Apparently things hadn't been well with the crew following... the hostage situation. People said that shortly thereafter Red Alert had started slipping, that he was seeing things now because simply hearing them hadn't enough. His very vocal descent into madness was a popular topic of conversation. More than one crew member had been startled by the director's sudden appearance and frantic accusations of seeing 'bots that simply couldn't have been where he'd reported them. It was both the raving and Red Alert's increasingly public demands to see Rung that caused the crew at large to notice the officer who'd once avoided most complex social interactions. Popular opinion was that it was right to keep the two separated. Someone in Red Alert's mental state shouldn't have been allowed anywhere near the still recovering doctor; it simply wouldn't have done either of them any good, and in Red's case, probably would've just compounded his issues. The only thing left to do, people agreed, was to give the director time and hope he sorted himself out and stopped being such a nuisance.

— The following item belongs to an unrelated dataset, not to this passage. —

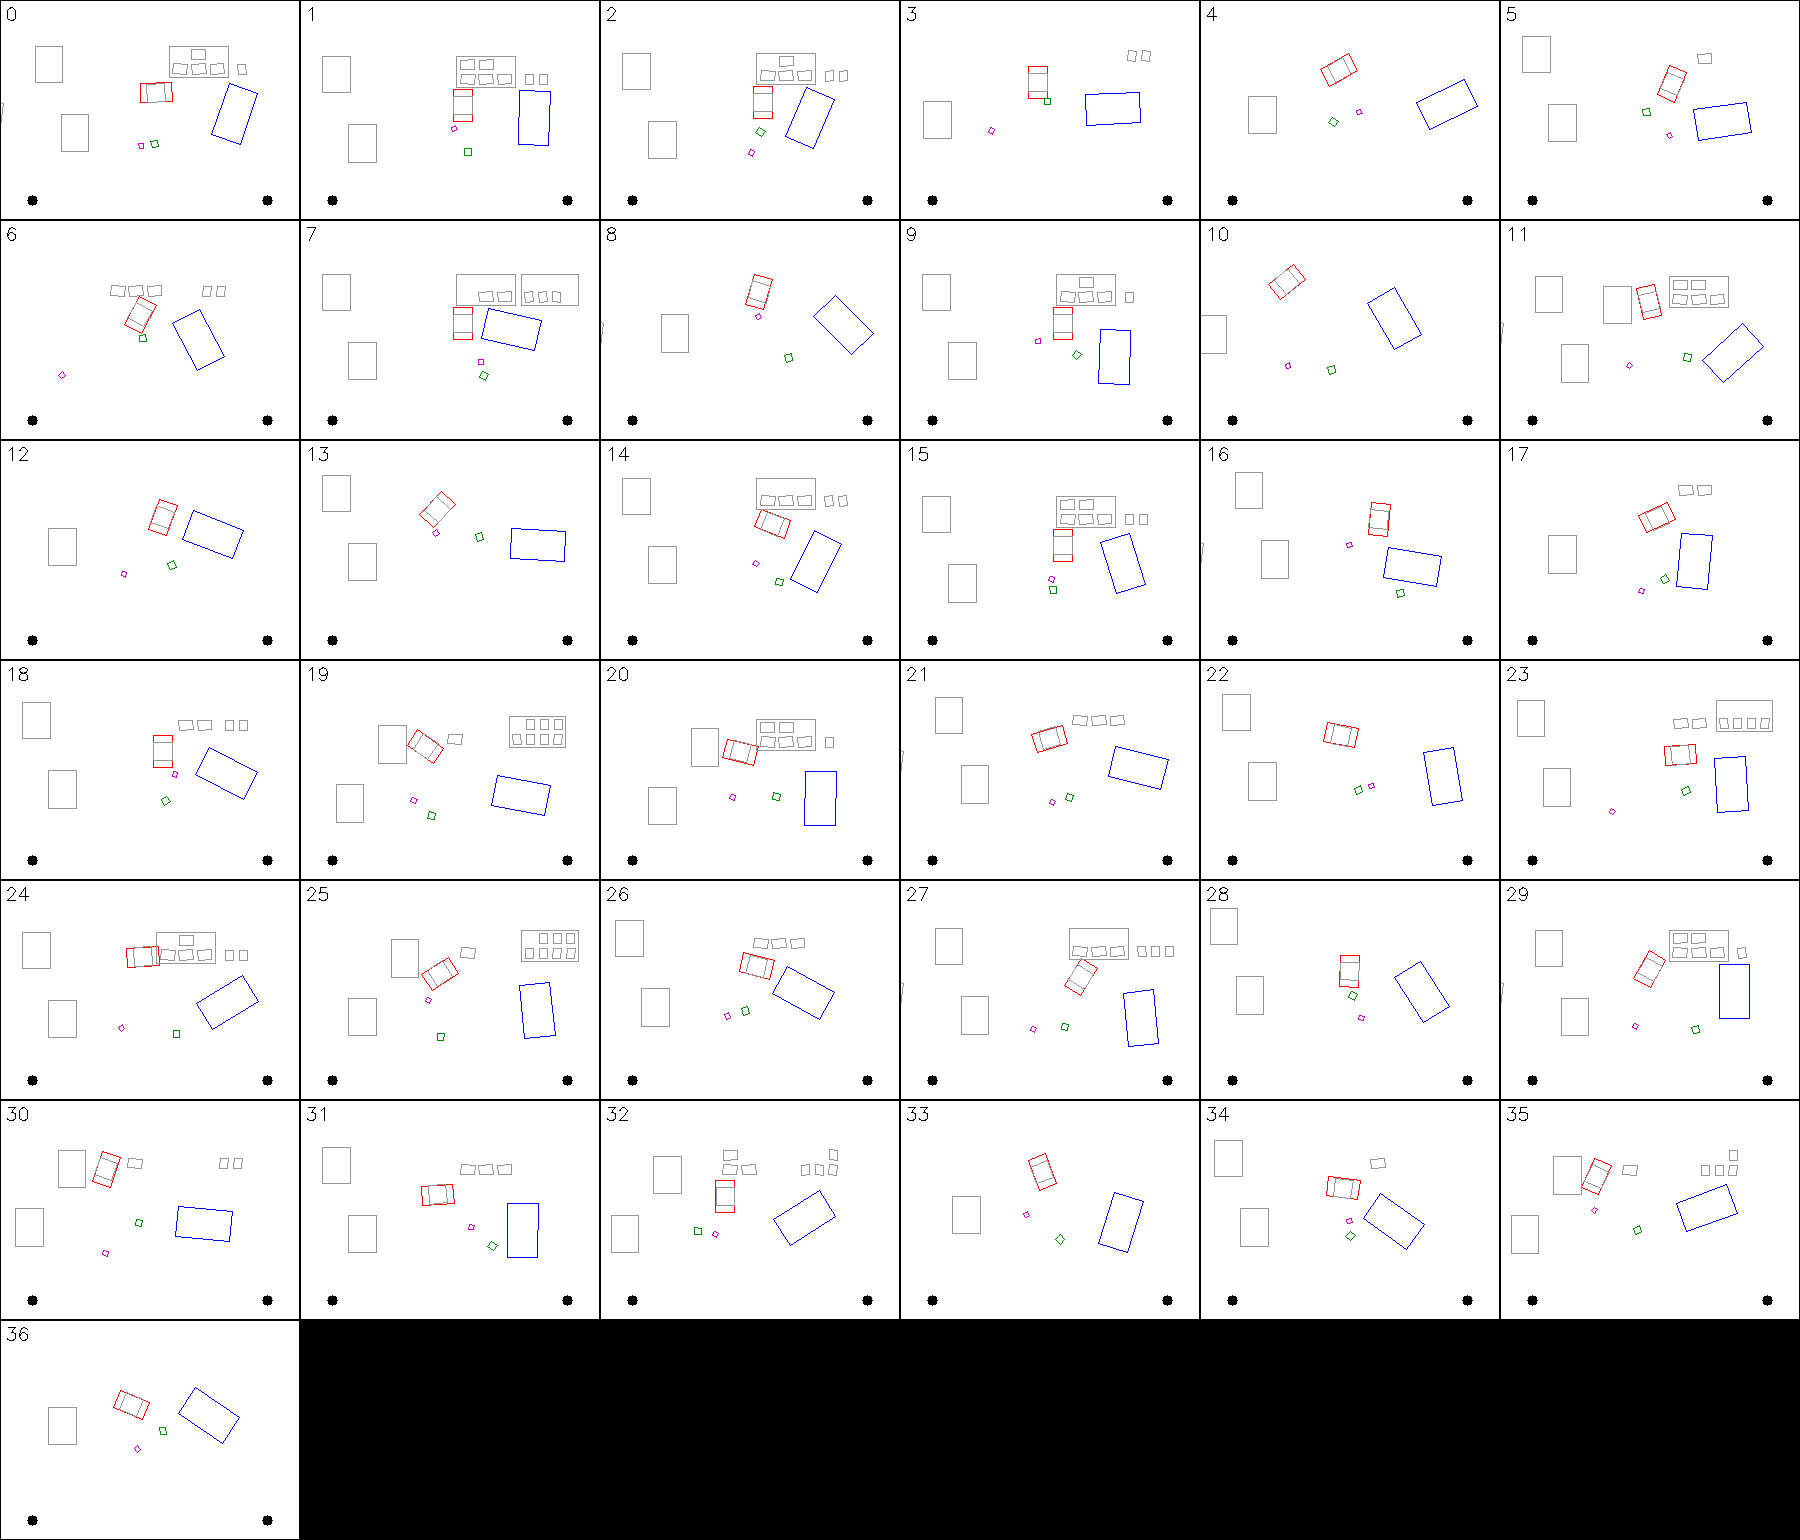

Unfortunately time hadn't seen Red Alert ameliorate and instead he'd only gotten worse, going so far as to have some sort of fit near the munitions store, screaming that he was seeing spectres of people who should have been dead. Consensus said that it was for the best, really, that he'd been put away, that it was for his own safety. Who knew what he might've done next while left alone? Others agreed, he might have hurt himself, they said. He especially needed to be kept far from Rung.

The latter 'bot was a popular topic too, but strangely, though he'd been prepared for it, Maximus never heard mention of his own name. It was as if the entire event was a dirty thing, not to be spoken of, or if they did, they certainly didn't do it anywhere he could hear. They did stare though, those few times he found himself in a corridor with someone else. They never spoke to him, but Maximus could feel the resentment of their glares curdling the paint on the back of his neck. As it turned out, for all his apparent uselessness, Rung was obviously well liked.

Maximus continued to keep to himself after that, staying in his room though it wasn't completely necessary. People avoided him for the most part and he couldn't say he blamed them; he didn't really want to have much to do with them either.

Once, there had been a knock on his door late into the night cycle – later than most would consider appropriate visiting hours, let alone for visiting him. And though he hadn't been recharging exactly, he hadn't bothered to get up . The knocking had come again, softly, from what were probably a pair of lightly-built hands. Feeling somewhat uneasy, Maximus had left his would-be guest to their own devices and told himself he wasn't interested. Eventually, whoever it was had grown tired and been carried away by the sound of retreating footsteps. Max had vented a breath he didn't know he was holding and gone straight into sleep mode after that.

.


.

By the third day into that second week he'd had a simple, straightforward routine. Once he'd grown tired of staring at the ceiling from his recharge slab he'd move over to the other one and see if his perspective changed. It didn't, but it was still better than sitting in front of the dead console while waiting for the lull period in that day's active shifts.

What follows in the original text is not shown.